Non ha fatto eccezione questo suo ultimo intervento sulla politica italiana ed in particolare sul leader della Lega. Di lui si è espresso con tre laconiche affermazioni che dicono tutto e che valgono più di un lungo discorso. La prima affermazione, intrisa di quel sano realismo tomista di cui parlavo prima, riguarda il futuro di Salvini: «Penso che abbia notevoli prospettive davanti a sé». La seconda affermazione, espressa quasi più come un consiglio che un ammonimento, riguarda le qualità personali di Salvini: «Penso che però debba maturare sotto vari aspetti». Lo stesso leader della Lega sarebbe uno sciocco a non capire quanto Ruini abbia ragione da questo punto di vista. La terza affermazione, rivolta più “ad intra”, ovvero ai confratelli e a tutto il mondo cattolico, riguarda l’atteggiamento da assumere nei confronti di Salvini: «Il dialogo con lui mi sembra pertanto doveroso».
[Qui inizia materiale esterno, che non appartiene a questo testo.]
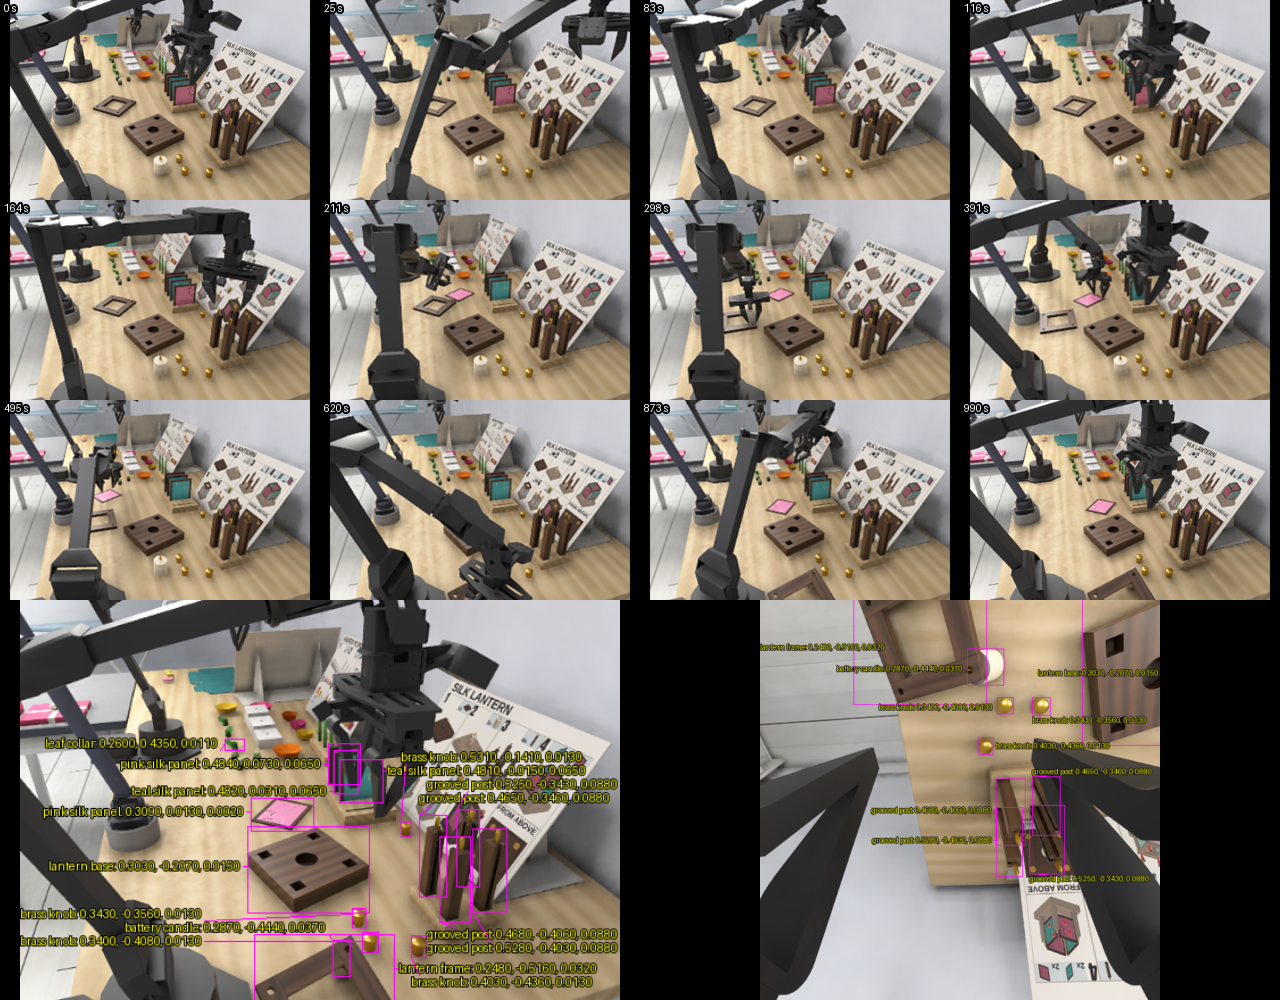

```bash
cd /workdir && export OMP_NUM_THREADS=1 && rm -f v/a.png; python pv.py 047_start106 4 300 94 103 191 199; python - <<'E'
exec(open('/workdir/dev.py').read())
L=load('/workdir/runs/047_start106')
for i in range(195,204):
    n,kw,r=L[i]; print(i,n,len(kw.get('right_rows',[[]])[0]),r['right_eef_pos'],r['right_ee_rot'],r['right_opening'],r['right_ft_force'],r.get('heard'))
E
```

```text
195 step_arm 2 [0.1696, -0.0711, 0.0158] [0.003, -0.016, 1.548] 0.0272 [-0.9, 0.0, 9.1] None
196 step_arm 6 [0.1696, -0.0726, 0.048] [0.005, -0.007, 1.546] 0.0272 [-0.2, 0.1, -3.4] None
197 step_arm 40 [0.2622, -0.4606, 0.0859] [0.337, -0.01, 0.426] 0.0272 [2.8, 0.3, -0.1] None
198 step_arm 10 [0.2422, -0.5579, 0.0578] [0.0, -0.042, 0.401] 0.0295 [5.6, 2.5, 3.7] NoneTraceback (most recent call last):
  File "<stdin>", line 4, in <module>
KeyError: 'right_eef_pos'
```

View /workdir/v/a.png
Tre brevi frasi che pesano più una lunga prolusione all’assemblea della C.E.I. e che suonano come un campanello d’allarme a quella parte della Chiesa cattolica che pare sempre più prigioniera del pregiudizio ideologico e dell’odio personale nei confronti del leader del primo partito nazionale.

Camillo Ruini sa molto bene che la Chiesa non può commettere l’errore che commise la sinistra nei confronti di Berlusconi. La demonizzazione aprioristica del Cavaliere lo portò a guidare uno dei governi più longevi della storia repubblicana con una maggioranza bulgara. Salvo, poi, sprecare questa occasione irripetibile, ma questo è un altro discorso. No, la Chiesa non può essere vittima, come fu la sinistra, di un pregiudizio ideologico. È contro la sua natura, e soprattutto rinnega quel sano realismo che essa predica da duemila anni. La copertina di Famiglia Cristiana che paragona Salvini a Satana non porta molto lontano e, soprattutto, non raccoglie molto consenso, specie tra i cattocomunisti più intelligenti.

Archiviata oramai per sempre la stagione del “partito cattolico” – constatazione che lo stesso Ruini ha ribadito nel suo intervento – i fedeli che si riconoscono nella dottrina sociale della Chiesa, nel Magistero, nel solco della Tradizione, nel Catechismo, nella difesa dei principi non negoziabili, oggi non hanno molte alternative per incidere se non rivolgendosi all’opzione offerta dalla Lega. Può non piacere ma è così.

Interessante è stata anche la lettura che il cardinal Ruini ha dato circa i gesti eclatanti di Salvini in tema di rivendicazione delle radici cristiane del nostro popolo. Gesti che, soprattutto in una parte del mondo ecclesiale, hanno generato una ridda di polemiche. Mi riferisco all’esibizione del Rosario, del crocefisso, del Vangelo, e cose simili. Molti hanno parlato di evidente strumentalizzazione. Il Cardinale, però, non si è dichiarato «sicuro che si tratti soltanto di strumentalizzazione». La sua valutazione dei fatti – inedita per un uomo di Chiesa del suo rango – è che quella di Salvini, in realtà, possa essere considerata anche «una reazione al “politicamente corretto”, e una maniera, pur poco felice, di affermare il ruolo della fede nello spazio pubblico». Alla veneranda età di 88 anni Ruini mostra una capacità di lettura della realtà e un acume, che purtroppo appare totalmente assente in tanti suoi confratelli molto più giovani e dinamici.

Commetterebbero un grave errore tutti coloro che dentro la Chiesa si rifiutassero di ascoltare il giudizio del Cardinal Camillo Ruini o minimizzassero la portata delle sue parole. E l’errore apparirebbe ancora più grave se a commetterlo sarebbero proprio coloro che gravitano nel Cerchio Magico di Bergoglio. A cominciare dall’eminenza grigia di Papa Francesco, il gesuita Antonio Spadaro, attuale direttore di “Civiltà Cattolica”.